About Race and Sociological Stereotyping

Stereotyping is a longstanding social behavior. Stereotyping fundamentally is drawing conclusions about an individual or group based on observed behavior or reported or taught or otherwise learned behavior which may not be true of the specific object of the stereotype or even of the group itself. It may cause one to consider another as dangerous or worthless and may lead to disrespect and dehumanization and unjustified hatred just because someone is outwardly similar to an another individual or group. It is present in the absence of personally getting to know the specific inward individual. It is present when a person is judged not by the content of his or her character but by gender, color of skin, or type of dress or similar attributes. Indeed, racism is rarely if ever directed against a person one knows well except perhaps in an employment setting and then it is in modern times more about choosing between one or another rather than about only the person of the other race though it too is bad.

Stereotyping involves ascribing a particular characteristic to a group of individuals who share other characteristics; these other characteristics often involve either race, gender, religion or a combination thereof but may involve other characteristics. The shared characteristic is usually outwardly observable from a distance as in the case of race and gender but may be inwardly observable such as in the case of religion. Unfortunately, there are both White and Black Americans that engage in racial stereotyping and there are both males and females that engage in gender stereotyping. Racial stereotyping may lead to racism. Stereotyping is something that we all must be careful not to let circumstances draw us into doing.

Most, if not all of us, have engaged in stereotyping to some degree, yet to different degrees. Stereotyping is a protection mechanism. However, we can use it for good or for evil. But stereotyping should never be the impetus for violence or any evil.

Yet, to assume that stereotyping is necessarily based on race, gender or some other specific characteristic is itself racial, gender, or some other stereotyping or at least approximates such stereotyping.

Indeed, drawing conclusions about someone perceived to engage in stereotyping based on observed or perceived behavior in the absence of personally getting to know them inwardly at least borders on stereotyping them. This is something all races should be careful not to do.
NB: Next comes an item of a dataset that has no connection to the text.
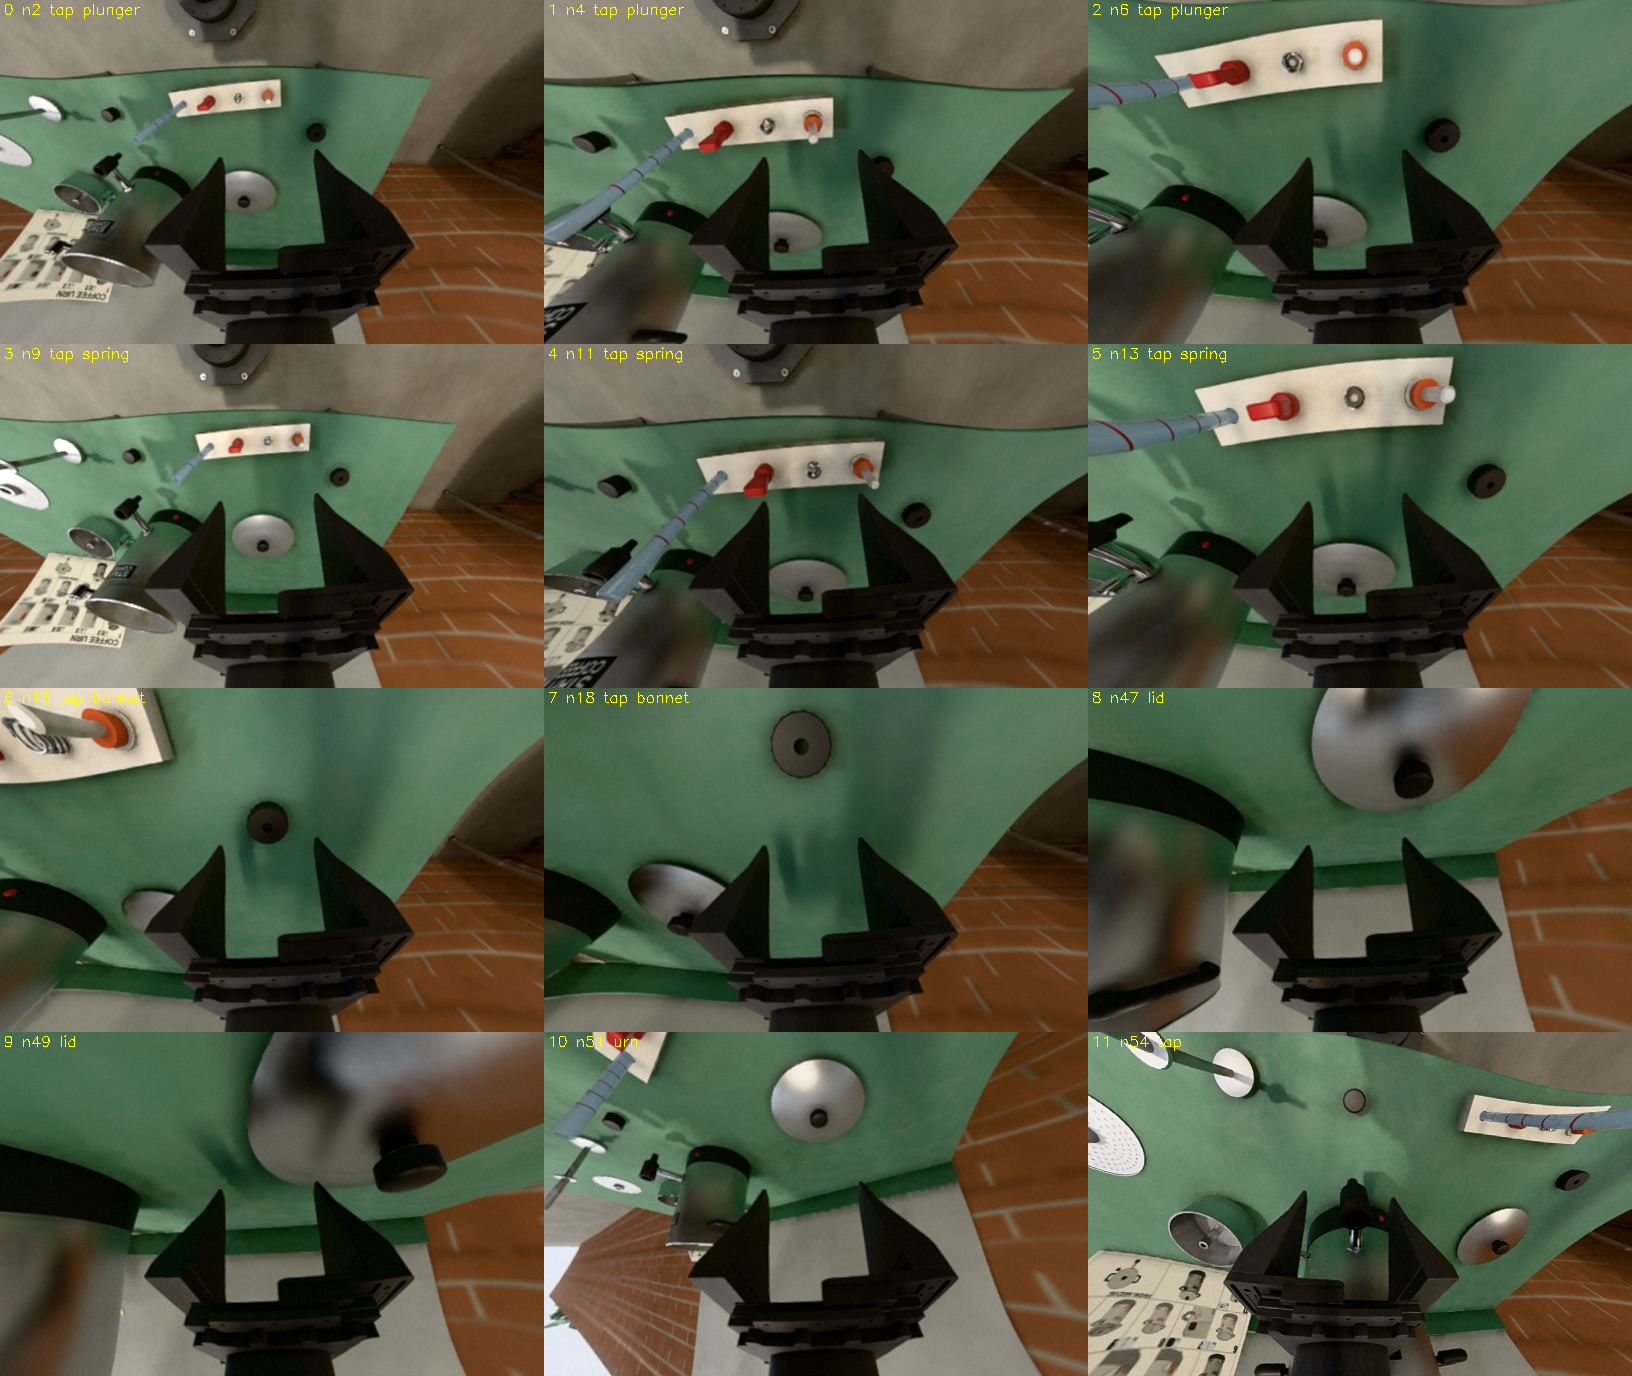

Thus, each individual should first look inwardly when engaged in and/or analyzing matters involving the opposite gender or another race or other distinguishing outward attributes. Here, the word first has the sense of priority; it does not mean to neglect looking outwardly. But let us not look outwardly only and neglect to look inwardly.

Considering heightened awareness of racial tensions in America, this means Black Americans should not neglect to look inwardly at their communities. It also means that White Americans should not neglect to look inwardly at their communities. It ought to be abundantly clear both communities of race need to adjust regarding other races in areas such as attitude and responsibility, both personal and institutional.

Indeed, stereotyping is more of a matter of the heart than anything else. If within your heart you value a person as an individual distinct from all other persons, then you will tend to give a person the benefit of the doubt regardless of skin color or dress or other outward characteristics. It is not about your experiences or what others have told you but it is about your spiritual maturity. This is what Jesus means when he says in Matthew 15:10-20:10…“Hear and understand: 11 Not what goes into the mouth defiles a man; but what comes out of the mouth, this defiles a man.”… 17 Do you not yet understand that whatever enters the mouth goes into the stomach and is eliminated? 18 But those things which proceed out of the mouth come from the heart, and they defile a man. 19 For out of the heart proceed evil thoughts, murders, adulteries, fornications, thefts, false witness, blasphemies. 20 These are the things which defile a man, but to eat with unwashed hands does not defile a man.”

And Proverbs 23:7 teaches that as a people think in their heart so are they.

Jesus and Proverbs are saying that what a person thinks, says and does is what defiles him. What he sees, hears, eats, learns, and otherwise takes in is not what defiles him. It is what he does with what he takes in that defiles him. It is the spiritual heart that determines what we think, say and do. Indeed, the spiritual is always more important than the physical.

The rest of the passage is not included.